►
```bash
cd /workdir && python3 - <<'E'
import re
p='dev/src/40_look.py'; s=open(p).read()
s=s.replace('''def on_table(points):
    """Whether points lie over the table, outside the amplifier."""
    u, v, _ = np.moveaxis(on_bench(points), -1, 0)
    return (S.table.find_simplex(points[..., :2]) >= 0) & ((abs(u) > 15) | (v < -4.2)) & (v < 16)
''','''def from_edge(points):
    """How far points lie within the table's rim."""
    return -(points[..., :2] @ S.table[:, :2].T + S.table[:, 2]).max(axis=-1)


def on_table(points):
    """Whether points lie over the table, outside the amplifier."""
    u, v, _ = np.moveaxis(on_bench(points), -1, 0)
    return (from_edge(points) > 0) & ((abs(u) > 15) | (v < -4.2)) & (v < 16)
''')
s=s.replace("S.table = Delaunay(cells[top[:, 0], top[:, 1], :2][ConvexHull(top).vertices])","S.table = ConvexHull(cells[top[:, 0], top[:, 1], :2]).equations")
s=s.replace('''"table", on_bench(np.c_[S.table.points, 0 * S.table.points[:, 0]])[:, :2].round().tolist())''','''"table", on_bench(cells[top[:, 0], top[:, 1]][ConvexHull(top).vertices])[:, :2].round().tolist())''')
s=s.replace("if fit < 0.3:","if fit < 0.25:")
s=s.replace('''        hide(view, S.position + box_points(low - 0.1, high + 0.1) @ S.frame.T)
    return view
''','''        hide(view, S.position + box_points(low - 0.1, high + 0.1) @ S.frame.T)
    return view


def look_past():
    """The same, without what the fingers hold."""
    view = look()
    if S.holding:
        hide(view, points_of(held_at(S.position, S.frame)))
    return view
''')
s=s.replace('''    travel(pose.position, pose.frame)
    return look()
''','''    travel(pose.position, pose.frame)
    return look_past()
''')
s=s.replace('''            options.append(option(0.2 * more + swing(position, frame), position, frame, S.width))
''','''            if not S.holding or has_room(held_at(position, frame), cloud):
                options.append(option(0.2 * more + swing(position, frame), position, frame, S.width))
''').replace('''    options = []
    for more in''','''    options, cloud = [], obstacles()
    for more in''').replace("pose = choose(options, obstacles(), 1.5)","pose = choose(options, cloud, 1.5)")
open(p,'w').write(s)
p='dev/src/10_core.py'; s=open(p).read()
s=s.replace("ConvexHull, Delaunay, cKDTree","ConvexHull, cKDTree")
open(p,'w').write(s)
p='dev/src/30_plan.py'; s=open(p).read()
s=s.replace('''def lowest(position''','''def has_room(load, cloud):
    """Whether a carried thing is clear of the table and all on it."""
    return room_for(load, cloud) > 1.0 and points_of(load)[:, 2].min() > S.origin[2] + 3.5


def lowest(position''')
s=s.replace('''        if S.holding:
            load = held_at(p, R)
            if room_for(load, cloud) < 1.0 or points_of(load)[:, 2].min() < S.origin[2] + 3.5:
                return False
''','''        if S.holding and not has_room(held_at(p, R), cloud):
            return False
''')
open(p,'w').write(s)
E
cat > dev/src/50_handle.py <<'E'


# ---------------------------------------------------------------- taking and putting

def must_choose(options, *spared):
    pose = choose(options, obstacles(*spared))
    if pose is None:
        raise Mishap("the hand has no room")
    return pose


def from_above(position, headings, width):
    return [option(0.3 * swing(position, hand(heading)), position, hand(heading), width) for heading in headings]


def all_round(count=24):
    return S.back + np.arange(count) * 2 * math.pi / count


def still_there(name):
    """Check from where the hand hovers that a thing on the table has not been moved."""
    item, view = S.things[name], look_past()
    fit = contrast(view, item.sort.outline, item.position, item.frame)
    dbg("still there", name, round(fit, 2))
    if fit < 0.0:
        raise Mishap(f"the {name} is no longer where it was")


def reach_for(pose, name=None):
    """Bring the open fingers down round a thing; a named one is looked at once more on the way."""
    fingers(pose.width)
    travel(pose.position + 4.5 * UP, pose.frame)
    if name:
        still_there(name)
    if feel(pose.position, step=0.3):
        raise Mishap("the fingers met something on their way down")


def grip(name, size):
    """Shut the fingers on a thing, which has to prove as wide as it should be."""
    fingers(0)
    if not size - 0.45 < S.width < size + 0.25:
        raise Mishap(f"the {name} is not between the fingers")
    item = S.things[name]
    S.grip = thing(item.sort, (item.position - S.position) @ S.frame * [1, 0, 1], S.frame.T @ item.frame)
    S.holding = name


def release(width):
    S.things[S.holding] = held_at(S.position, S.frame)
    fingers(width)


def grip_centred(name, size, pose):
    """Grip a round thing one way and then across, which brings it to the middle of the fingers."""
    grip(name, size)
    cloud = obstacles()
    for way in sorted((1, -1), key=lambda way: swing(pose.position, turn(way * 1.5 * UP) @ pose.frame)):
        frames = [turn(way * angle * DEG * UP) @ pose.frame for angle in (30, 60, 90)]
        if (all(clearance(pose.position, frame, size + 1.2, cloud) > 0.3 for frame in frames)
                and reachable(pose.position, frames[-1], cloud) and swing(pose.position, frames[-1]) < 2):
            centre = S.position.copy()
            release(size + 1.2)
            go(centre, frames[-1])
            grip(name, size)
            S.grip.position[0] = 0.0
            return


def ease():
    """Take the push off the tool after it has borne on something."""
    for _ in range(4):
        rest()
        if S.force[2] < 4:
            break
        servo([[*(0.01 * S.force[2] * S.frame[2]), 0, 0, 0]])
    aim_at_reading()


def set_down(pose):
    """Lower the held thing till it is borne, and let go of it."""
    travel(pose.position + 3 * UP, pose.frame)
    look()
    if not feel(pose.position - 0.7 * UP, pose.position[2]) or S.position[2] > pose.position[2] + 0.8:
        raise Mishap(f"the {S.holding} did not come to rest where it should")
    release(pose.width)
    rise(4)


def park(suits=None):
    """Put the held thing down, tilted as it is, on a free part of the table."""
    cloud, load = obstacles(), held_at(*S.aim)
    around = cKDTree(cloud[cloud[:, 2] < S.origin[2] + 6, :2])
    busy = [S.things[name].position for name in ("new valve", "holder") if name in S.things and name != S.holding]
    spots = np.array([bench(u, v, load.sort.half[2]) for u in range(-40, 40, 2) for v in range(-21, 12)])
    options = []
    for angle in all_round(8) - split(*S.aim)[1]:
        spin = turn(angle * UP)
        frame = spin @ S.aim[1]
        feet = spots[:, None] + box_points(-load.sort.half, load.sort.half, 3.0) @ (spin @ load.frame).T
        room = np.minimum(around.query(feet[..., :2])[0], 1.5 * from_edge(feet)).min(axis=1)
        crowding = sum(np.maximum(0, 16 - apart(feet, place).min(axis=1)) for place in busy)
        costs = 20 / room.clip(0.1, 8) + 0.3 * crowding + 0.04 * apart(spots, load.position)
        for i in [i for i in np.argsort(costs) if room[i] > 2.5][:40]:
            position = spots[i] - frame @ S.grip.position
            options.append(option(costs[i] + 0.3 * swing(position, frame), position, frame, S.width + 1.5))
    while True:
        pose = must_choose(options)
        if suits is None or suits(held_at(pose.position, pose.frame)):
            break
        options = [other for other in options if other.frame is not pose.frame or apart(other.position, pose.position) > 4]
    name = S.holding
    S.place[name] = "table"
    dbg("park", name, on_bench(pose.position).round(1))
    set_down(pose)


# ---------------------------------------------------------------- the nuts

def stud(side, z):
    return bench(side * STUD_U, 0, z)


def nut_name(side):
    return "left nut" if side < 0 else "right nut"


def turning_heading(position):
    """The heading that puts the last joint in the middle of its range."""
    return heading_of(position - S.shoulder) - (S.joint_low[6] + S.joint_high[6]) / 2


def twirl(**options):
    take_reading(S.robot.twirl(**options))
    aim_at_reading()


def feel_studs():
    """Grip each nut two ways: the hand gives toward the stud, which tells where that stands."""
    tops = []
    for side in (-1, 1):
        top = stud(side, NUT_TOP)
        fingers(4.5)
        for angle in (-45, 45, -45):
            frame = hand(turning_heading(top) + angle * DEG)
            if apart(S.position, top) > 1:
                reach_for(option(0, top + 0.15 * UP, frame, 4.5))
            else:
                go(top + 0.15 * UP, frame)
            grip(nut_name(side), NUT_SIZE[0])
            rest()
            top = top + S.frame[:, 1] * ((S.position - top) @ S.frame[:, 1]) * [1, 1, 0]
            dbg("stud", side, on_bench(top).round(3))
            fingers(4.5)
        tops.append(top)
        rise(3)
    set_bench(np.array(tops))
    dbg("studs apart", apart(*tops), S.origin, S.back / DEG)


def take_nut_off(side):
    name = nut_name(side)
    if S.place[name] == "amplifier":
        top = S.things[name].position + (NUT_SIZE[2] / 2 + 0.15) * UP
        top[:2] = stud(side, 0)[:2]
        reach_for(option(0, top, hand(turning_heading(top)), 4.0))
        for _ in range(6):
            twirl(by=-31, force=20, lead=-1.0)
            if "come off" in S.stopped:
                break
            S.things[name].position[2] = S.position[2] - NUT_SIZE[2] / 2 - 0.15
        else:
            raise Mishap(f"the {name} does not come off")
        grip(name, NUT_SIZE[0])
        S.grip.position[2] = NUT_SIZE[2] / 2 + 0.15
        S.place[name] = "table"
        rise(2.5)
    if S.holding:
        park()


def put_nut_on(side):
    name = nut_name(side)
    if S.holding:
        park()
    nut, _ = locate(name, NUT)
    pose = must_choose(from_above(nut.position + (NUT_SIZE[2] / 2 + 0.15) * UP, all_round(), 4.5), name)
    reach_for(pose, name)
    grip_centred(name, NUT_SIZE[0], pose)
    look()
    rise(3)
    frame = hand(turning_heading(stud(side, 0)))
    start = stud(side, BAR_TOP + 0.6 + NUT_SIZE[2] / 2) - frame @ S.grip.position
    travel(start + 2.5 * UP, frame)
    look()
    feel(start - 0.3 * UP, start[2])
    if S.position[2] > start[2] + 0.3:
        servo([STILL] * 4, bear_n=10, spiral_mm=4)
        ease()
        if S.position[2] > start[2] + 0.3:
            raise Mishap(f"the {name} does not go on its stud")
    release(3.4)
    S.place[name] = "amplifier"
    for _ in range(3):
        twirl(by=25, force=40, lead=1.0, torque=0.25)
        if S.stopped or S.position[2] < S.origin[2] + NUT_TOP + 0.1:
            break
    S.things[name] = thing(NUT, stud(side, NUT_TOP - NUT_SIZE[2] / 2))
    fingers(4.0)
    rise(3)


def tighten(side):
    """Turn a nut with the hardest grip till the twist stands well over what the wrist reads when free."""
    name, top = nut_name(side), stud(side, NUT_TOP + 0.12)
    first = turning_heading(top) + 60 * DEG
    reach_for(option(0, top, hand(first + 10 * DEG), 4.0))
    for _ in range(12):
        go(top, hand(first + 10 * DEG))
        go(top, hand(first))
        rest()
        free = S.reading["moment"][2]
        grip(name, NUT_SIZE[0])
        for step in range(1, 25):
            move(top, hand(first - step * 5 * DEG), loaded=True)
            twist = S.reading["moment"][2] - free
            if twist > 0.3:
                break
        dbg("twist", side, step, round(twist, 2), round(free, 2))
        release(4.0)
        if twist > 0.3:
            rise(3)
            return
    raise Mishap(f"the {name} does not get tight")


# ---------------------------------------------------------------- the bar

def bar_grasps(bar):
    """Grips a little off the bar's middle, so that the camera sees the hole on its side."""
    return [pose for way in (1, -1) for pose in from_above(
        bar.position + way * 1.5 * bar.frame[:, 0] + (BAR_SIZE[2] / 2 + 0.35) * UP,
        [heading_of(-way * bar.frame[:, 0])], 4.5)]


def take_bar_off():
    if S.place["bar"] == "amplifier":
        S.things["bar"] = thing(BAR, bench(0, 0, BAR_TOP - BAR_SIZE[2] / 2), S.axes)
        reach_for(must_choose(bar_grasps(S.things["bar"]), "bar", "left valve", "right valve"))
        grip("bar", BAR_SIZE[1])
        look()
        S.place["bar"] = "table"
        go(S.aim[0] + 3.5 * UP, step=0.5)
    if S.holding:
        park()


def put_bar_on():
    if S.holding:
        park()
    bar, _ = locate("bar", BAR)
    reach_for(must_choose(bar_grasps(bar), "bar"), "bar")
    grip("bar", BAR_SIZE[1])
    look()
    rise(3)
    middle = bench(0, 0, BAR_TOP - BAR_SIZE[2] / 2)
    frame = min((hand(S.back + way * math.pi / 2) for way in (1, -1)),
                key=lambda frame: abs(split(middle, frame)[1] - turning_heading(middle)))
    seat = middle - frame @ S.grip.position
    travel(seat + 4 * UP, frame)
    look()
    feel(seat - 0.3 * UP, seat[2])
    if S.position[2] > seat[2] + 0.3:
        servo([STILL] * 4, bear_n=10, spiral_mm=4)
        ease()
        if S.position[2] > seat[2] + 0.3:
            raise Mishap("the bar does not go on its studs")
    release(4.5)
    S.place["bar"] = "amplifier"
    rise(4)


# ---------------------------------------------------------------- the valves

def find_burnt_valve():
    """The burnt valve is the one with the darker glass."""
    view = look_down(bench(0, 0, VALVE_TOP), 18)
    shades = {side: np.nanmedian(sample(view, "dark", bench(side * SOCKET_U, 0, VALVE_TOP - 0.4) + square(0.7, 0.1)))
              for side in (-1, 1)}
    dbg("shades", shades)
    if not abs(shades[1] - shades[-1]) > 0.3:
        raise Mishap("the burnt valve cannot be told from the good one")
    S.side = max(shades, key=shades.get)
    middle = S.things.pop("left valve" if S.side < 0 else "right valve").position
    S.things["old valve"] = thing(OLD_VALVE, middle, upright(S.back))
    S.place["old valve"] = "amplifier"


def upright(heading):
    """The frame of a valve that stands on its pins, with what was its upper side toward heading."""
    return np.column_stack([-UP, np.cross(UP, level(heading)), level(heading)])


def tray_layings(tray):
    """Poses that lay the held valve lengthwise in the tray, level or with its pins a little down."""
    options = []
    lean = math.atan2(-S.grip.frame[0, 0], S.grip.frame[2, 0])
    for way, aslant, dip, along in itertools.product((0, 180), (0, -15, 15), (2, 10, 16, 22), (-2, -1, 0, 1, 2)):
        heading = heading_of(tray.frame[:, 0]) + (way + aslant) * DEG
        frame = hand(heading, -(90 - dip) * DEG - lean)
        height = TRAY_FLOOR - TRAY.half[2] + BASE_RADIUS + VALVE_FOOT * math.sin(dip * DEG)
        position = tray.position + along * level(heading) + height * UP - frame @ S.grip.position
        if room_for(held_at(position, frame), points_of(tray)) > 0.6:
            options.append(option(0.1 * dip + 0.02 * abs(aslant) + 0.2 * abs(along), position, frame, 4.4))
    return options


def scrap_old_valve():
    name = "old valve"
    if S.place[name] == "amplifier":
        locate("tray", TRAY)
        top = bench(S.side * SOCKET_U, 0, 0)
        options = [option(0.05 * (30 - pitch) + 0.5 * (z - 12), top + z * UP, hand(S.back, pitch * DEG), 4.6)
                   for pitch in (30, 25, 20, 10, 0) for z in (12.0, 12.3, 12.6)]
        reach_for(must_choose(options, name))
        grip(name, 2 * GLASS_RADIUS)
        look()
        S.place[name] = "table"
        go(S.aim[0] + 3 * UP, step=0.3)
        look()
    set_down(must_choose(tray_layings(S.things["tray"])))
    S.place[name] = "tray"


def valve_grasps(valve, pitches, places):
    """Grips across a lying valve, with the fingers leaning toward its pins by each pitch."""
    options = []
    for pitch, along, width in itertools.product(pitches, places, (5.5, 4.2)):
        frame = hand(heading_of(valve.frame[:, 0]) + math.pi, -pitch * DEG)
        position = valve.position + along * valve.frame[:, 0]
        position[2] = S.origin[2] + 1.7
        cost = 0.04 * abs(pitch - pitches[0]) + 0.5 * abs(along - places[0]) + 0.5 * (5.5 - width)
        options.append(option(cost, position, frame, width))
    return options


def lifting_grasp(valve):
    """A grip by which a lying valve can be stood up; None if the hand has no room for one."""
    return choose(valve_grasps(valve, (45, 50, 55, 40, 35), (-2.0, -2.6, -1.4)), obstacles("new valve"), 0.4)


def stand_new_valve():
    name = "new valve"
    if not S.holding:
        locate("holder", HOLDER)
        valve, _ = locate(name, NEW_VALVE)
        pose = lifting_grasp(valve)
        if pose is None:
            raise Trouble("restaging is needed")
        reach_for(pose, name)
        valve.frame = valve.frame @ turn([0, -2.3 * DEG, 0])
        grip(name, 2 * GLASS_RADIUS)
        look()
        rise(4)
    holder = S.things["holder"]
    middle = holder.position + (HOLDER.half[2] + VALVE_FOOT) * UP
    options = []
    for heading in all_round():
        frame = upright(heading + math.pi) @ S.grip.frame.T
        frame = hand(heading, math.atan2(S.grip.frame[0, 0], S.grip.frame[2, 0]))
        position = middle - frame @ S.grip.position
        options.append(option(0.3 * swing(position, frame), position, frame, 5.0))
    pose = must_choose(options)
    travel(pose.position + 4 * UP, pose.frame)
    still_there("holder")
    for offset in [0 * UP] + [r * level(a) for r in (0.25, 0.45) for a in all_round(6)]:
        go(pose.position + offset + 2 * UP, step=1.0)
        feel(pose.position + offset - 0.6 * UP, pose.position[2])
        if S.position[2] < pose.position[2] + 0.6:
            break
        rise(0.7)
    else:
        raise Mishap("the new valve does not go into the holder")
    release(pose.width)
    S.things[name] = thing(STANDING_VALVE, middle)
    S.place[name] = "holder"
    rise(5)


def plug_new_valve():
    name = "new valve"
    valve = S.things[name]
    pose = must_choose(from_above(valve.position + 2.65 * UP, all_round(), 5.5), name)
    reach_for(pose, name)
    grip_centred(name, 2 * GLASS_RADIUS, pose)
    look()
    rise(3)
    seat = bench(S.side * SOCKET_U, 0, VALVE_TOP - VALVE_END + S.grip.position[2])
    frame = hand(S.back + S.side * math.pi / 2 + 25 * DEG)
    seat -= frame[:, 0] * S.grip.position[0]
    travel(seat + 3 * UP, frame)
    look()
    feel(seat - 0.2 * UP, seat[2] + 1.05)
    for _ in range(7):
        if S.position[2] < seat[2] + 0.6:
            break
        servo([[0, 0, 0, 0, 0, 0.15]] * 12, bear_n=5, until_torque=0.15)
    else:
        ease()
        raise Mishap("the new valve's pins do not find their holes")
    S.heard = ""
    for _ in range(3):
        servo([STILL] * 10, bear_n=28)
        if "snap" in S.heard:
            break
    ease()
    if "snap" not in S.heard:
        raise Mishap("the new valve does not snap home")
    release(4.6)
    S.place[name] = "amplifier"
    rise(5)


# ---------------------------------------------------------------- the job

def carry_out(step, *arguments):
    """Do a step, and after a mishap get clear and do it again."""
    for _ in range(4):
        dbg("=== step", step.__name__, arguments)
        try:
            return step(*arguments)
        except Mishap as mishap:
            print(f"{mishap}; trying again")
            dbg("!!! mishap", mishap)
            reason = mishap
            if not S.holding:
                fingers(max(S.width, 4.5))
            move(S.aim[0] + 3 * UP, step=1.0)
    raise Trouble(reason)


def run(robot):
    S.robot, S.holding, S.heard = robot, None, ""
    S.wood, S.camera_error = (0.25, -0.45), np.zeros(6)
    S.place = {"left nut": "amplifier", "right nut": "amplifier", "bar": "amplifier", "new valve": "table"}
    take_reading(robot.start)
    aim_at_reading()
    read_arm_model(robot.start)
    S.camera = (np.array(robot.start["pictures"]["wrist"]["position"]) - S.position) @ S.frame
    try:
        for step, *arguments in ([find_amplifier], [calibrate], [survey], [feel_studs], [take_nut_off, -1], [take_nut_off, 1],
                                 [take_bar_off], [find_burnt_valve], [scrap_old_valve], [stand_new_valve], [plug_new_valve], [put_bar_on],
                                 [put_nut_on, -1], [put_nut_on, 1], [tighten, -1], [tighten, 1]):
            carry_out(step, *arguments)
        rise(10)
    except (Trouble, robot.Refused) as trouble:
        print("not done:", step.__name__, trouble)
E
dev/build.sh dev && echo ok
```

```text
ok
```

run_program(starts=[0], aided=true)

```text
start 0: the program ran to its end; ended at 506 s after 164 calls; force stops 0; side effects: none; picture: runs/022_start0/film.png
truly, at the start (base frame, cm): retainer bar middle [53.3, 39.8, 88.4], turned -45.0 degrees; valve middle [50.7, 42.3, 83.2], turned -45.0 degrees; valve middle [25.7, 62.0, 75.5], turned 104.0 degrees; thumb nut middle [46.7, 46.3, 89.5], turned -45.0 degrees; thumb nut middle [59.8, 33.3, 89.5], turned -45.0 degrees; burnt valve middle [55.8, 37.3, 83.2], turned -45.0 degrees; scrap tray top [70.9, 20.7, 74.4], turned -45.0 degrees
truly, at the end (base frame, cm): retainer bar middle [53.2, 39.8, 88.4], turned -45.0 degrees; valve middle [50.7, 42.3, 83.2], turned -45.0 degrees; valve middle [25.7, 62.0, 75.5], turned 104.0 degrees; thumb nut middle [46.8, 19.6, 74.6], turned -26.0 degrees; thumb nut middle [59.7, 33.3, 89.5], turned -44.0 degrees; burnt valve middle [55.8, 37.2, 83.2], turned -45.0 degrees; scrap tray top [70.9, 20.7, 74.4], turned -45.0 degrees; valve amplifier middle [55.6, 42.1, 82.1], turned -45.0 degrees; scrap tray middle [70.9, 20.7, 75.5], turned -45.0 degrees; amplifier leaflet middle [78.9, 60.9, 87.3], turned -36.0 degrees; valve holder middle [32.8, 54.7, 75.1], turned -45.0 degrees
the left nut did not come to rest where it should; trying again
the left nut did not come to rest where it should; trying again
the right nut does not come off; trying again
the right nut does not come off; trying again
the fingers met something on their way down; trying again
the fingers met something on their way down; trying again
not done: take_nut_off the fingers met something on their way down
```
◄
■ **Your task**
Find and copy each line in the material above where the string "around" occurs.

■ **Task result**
    around = cKDTree(cloud[cloud[:, 2] < S.origin[2] + 6, :2])
        room = np.minimum(around.query(feet[..., :2])[0], 1.5 * from_edge(feet)).min(axis=1)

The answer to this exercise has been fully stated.